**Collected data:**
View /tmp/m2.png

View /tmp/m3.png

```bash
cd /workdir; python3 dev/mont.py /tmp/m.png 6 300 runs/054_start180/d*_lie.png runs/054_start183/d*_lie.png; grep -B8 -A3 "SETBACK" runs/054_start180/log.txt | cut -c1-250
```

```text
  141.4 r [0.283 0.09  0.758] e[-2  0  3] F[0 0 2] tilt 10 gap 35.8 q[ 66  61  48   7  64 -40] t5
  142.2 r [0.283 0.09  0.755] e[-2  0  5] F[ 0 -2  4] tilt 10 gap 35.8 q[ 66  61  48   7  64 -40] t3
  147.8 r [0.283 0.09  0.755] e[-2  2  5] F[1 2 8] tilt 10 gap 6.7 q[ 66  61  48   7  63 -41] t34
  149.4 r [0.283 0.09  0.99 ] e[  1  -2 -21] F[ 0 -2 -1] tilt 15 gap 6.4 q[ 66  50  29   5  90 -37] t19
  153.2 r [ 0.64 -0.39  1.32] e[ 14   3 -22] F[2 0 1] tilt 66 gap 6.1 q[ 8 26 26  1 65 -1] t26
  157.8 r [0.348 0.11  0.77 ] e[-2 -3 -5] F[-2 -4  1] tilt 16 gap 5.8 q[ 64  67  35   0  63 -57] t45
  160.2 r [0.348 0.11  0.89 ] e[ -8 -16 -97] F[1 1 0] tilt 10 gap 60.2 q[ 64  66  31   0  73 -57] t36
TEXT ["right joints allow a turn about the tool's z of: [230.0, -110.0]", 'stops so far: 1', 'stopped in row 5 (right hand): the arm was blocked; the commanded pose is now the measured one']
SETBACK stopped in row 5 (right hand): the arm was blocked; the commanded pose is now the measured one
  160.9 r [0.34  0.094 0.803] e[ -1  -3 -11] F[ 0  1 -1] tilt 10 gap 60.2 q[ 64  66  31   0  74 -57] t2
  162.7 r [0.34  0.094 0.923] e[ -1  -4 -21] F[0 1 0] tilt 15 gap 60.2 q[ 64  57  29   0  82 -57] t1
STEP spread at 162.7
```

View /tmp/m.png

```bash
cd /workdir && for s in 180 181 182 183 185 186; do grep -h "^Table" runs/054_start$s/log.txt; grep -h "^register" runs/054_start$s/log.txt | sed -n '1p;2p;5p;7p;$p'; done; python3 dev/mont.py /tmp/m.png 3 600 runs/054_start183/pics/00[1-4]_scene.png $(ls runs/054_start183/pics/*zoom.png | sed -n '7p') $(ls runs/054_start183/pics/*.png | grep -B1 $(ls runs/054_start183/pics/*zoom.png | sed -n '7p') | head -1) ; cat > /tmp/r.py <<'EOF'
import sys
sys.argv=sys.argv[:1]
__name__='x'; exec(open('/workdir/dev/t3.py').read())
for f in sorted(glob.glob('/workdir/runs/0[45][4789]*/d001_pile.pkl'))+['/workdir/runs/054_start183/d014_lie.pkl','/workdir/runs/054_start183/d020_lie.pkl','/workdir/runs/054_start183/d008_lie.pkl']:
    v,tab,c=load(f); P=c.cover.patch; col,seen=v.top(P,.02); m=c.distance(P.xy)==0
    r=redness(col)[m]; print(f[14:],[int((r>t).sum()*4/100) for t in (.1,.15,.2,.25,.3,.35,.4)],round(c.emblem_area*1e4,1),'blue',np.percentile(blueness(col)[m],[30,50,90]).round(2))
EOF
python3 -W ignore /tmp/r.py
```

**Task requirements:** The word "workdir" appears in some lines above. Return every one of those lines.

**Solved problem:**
cd /workdir; python3 dev/mont.py /tmp/m.png 6 300 runs/054_start180/d*_lie.png runs/054_start183/d*_lie.png; grep -B8 -A3 "SETBACK" runs/054_start180/log.txt | cut -c1-250
cd /workdir && for s in 180 181 182 183 185 186; do grep -h "^Table" runs/054_start$s/log.txt; grep -h "^register" runs/054_start$s/log.txt | sed -n '1p;2p;5p;7p;$p'; done; python3 dev/mont.py /tmp/m.png 3 600 runs/054_start183/pics/00[1-4]_scene.png $(ls runs/054_start183/pics/*zoom.png | sed -n '7p') $(ls runs/054_start183/pics/*.png | grep -B1 $(ls runs/054_start183/pics/*zoom.png | sed -n '7p') | head -1) ; cat > /tmp/r.py <<'EOF'
__name__='x'; exec(open('/workdir/dev/t3.py').read())
for f in sorted(glob.glob('/workdir/runs/0[45][4789]*/d001_pile.pkl'))+['/workdir/runs/054_start183/d014_lie.pkl','/workdir/runs/054_start183/d020_lie.pkl','/workdir/runs/054_start183/d008_lie.pkl']:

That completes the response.